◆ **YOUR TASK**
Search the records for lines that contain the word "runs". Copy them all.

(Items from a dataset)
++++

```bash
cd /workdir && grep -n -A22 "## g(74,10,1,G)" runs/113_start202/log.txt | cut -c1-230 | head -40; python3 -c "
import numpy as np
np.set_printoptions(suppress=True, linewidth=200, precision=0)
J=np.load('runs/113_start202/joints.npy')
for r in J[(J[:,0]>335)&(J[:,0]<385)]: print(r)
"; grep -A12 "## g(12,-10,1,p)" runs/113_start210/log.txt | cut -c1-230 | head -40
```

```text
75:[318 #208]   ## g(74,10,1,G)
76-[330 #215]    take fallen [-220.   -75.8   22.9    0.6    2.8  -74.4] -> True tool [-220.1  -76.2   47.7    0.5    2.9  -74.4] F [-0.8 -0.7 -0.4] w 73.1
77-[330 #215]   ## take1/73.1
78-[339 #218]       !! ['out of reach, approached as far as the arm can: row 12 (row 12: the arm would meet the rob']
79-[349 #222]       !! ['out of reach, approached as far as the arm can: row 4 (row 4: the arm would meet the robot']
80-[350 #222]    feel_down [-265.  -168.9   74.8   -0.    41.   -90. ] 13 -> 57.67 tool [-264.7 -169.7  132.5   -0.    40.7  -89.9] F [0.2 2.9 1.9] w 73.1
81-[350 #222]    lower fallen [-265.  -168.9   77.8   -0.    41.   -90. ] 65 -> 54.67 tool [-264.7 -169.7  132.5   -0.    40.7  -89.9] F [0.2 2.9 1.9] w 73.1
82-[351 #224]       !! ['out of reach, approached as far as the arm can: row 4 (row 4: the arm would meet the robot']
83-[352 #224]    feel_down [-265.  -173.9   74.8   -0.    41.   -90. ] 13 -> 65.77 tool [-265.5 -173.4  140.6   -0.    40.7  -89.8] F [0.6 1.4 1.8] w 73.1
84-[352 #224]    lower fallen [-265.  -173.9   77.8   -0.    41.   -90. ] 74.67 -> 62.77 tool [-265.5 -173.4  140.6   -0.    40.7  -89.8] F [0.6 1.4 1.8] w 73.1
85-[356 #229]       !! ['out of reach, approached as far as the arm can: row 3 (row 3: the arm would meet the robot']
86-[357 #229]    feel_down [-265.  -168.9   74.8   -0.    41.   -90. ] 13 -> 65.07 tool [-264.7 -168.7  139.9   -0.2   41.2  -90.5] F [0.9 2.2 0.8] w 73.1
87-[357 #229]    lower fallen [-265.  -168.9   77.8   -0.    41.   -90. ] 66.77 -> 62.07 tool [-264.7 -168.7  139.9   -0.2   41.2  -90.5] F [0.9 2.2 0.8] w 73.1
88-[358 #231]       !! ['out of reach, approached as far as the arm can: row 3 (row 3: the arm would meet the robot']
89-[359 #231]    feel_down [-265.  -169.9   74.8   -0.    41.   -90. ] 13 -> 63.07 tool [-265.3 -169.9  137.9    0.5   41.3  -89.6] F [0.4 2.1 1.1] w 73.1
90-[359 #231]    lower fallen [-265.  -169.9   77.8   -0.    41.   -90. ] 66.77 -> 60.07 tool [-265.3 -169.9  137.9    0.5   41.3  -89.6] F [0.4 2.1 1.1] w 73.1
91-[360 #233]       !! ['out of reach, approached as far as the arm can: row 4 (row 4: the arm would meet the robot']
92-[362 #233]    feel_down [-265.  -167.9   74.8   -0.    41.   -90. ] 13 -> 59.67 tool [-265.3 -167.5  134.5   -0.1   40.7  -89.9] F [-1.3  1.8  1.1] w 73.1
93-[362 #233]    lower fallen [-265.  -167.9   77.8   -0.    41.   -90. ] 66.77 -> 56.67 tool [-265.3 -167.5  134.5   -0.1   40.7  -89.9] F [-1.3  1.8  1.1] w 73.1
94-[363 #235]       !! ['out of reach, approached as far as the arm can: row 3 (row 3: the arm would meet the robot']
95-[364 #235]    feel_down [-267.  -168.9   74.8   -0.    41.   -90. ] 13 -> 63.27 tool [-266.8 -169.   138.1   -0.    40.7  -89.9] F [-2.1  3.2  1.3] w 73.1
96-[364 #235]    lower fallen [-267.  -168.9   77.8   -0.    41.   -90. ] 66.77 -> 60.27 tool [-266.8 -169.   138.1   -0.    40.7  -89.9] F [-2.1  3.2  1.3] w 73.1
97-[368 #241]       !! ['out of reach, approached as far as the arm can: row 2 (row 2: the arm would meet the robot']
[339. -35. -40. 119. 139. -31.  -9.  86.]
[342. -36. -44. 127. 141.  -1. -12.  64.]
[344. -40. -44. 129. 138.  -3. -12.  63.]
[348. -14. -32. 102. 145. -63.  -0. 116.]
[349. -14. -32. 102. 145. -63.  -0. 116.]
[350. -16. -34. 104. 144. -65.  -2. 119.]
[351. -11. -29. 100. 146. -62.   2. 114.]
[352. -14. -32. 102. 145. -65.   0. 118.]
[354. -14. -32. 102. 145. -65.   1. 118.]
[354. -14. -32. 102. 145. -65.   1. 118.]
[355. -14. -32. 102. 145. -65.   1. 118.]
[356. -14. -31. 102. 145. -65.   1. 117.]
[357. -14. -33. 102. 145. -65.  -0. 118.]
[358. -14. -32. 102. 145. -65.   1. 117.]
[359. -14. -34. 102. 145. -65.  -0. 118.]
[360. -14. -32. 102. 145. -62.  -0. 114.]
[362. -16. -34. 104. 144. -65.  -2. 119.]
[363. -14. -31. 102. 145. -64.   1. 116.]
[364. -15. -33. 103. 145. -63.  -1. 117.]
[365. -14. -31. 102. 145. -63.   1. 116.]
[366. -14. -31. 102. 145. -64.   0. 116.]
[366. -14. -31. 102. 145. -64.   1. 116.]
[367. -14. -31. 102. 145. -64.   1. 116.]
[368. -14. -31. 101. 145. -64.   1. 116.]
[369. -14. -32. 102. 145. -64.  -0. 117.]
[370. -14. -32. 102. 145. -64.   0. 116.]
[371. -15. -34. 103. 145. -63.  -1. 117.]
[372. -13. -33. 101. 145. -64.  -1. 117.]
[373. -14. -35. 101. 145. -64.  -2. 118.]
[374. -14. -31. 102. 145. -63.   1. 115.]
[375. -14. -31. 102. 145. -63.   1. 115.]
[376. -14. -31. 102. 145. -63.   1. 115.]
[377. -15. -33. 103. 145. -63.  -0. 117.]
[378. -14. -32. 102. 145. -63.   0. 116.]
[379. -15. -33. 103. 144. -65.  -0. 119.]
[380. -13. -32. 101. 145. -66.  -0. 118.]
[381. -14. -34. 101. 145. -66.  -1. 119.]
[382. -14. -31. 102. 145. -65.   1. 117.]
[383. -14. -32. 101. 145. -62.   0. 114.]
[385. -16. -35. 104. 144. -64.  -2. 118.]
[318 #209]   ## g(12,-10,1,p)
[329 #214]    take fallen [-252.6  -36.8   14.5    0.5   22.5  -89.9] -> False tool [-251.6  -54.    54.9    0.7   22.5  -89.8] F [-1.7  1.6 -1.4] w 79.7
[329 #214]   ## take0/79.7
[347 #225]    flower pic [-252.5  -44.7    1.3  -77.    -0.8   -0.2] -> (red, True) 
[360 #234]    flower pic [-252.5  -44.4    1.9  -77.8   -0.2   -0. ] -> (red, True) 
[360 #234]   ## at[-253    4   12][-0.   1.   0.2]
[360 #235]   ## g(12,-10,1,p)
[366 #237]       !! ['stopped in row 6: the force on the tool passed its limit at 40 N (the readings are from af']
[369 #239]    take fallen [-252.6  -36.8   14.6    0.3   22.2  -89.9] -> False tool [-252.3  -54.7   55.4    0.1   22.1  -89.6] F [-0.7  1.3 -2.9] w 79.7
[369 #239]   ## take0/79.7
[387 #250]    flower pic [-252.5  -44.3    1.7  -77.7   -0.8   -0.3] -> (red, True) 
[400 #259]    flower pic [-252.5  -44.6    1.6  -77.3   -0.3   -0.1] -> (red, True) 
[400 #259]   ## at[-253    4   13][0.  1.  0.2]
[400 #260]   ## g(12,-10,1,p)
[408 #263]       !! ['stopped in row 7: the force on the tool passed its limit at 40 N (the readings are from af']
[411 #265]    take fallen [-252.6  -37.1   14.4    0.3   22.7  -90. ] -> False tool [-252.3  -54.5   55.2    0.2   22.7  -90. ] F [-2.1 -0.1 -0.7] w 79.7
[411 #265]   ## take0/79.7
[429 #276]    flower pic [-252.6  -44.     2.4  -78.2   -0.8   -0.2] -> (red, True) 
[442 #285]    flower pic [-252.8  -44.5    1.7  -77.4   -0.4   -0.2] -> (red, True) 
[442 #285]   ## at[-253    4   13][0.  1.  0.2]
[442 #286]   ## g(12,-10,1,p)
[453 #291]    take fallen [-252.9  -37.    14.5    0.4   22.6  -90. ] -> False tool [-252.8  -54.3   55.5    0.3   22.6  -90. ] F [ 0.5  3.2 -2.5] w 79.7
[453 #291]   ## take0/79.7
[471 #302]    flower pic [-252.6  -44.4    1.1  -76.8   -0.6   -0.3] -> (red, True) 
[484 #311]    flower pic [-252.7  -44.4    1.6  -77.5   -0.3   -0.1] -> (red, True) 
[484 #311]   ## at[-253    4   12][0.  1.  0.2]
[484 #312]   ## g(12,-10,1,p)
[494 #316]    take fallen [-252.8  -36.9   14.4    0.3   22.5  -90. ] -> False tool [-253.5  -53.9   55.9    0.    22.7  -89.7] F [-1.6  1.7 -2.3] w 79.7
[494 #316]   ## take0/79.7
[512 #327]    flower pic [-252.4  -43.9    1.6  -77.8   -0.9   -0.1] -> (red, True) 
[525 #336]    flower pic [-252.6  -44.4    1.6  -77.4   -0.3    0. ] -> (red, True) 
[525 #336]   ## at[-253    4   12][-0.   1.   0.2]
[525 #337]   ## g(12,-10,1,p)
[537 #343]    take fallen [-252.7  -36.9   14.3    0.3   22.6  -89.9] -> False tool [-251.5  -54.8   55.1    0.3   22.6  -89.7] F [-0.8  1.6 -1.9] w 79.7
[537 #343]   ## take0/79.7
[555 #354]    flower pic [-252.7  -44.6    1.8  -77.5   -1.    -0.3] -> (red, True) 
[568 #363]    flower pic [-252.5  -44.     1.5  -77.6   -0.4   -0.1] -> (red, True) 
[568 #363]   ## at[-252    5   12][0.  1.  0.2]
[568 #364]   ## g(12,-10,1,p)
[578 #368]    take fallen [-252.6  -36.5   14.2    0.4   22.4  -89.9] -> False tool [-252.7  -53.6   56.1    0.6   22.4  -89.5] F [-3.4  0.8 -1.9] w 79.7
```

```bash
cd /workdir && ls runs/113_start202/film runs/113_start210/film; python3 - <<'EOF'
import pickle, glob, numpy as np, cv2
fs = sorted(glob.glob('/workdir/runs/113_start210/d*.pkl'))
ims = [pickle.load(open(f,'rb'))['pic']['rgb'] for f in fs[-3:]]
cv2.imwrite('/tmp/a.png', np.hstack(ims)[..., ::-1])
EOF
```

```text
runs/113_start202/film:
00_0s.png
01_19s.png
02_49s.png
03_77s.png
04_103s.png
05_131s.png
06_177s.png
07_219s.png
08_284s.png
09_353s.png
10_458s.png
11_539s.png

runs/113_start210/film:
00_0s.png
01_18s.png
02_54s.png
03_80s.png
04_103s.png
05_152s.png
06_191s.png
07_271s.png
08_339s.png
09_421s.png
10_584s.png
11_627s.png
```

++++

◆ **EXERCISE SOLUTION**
cd /workdir && grep -n -A22 "## g(74,10,1,G)" runs/113_start202/log.txt | cut -c1-230 | head -40; python3 -c "
J=np.load('runs/113_start202/joints.npy')
"; grep -A12 "## g(12,-10,1,p)" runs/113_start210/log.txt | cut -c1-230 | head -40
cd /workdir && ls runs/113_start202/film runs/113_start210/film; python3 - <<'EOF'
fs = sorted(glob.glob('/workdir/runs/113_start210/d*.pkl'))
runs/113_start202/film:
runs/113_start210/film:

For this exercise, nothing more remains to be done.